While on sabbatical, as well as putting in time researching 5Th generation wireless telecommunication systems (5G) at the University of California, Santa Cruz (UCSC), he is working with his PhD students at Queen’s on mass cloud-based data storage and transmission technologies for high-rate applications such as video. They have one recent US patent filed and one more under review by PARTEQ Innovations (Queen’s commercialization arm) also located at Innovation Park. Yousefi is also busy “growing a Canarmony subsidiary in the Bay Area, to be able to benefit from, and be a bridge to, the rich high-tech ecosystem around San Francisco.” If that weren’t enough, Dean Woodhouse has also appointed Yousefi faculty liaison to C100, a non-profit association of Canadian business leaders based in the San Francisco Bay Area dedicated to helping Canadian high-tech start-ups and encouraging Canada’s next generation of successful entrepreneurs and innovators.

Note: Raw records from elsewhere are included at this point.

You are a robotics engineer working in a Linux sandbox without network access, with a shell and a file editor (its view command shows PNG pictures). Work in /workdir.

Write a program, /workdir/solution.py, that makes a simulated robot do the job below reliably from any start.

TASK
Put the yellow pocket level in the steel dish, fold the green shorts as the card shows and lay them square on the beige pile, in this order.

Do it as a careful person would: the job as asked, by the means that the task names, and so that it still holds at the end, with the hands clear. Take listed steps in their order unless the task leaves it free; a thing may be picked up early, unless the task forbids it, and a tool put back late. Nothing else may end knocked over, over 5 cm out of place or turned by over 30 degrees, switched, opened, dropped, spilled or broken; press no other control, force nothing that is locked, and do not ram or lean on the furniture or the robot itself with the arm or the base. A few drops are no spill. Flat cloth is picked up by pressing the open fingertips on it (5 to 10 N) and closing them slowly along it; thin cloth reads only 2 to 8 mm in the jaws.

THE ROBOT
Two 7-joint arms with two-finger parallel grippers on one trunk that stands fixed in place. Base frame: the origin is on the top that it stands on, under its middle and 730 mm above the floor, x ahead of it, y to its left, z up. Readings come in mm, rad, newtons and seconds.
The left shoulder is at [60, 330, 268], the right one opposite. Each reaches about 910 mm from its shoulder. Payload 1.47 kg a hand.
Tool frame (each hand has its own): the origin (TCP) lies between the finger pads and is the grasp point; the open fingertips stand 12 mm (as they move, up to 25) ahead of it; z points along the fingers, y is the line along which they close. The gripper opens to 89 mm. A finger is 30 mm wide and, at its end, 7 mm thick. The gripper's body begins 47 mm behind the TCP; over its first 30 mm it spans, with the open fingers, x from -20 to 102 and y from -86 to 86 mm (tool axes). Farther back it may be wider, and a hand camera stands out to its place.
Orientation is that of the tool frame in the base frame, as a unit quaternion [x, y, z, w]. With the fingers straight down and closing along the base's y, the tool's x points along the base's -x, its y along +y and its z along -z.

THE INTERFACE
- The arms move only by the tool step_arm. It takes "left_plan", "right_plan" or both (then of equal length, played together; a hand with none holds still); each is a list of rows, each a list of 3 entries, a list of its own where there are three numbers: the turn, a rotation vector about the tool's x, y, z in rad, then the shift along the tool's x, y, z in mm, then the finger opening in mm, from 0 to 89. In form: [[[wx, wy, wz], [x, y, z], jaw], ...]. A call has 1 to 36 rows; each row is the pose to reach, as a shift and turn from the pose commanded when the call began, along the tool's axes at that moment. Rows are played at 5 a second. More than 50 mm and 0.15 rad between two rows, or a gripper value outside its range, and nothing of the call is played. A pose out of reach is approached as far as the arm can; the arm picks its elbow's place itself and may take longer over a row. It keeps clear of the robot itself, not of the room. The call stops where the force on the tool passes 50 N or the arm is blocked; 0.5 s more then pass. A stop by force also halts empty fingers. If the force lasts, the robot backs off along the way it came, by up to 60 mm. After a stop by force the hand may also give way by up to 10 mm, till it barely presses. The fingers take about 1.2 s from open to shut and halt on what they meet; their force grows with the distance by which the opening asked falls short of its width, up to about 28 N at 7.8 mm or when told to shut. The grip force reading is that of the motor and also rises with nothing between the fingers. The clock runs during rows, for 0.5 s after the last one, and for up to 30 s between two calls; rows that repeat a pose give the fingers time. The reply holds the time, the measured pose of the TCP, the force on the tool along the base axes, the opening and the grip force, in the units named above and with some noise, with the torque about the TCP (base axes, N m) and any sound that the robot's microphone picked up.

“One thing I hear again and again from entrepreneurs and investors is that Canada is the place to be. Toronto, Ottawa – Kingston. They are it. Amazing talent, lower operational costs and many amazing talents who are there to help you succeed. Down here [in Bay Area], people are not going to offer you the kind of support we have received at Innovation Park, and are still receiving -- Canarmony has been approved to receive embedded management services, focused on business development and sales support, from PARTEQ Innovations.

“So kudos to Janice and the teams at Innovation Park. Deciding to move there has been the single most important decision we have made since Canarmony’s inception.”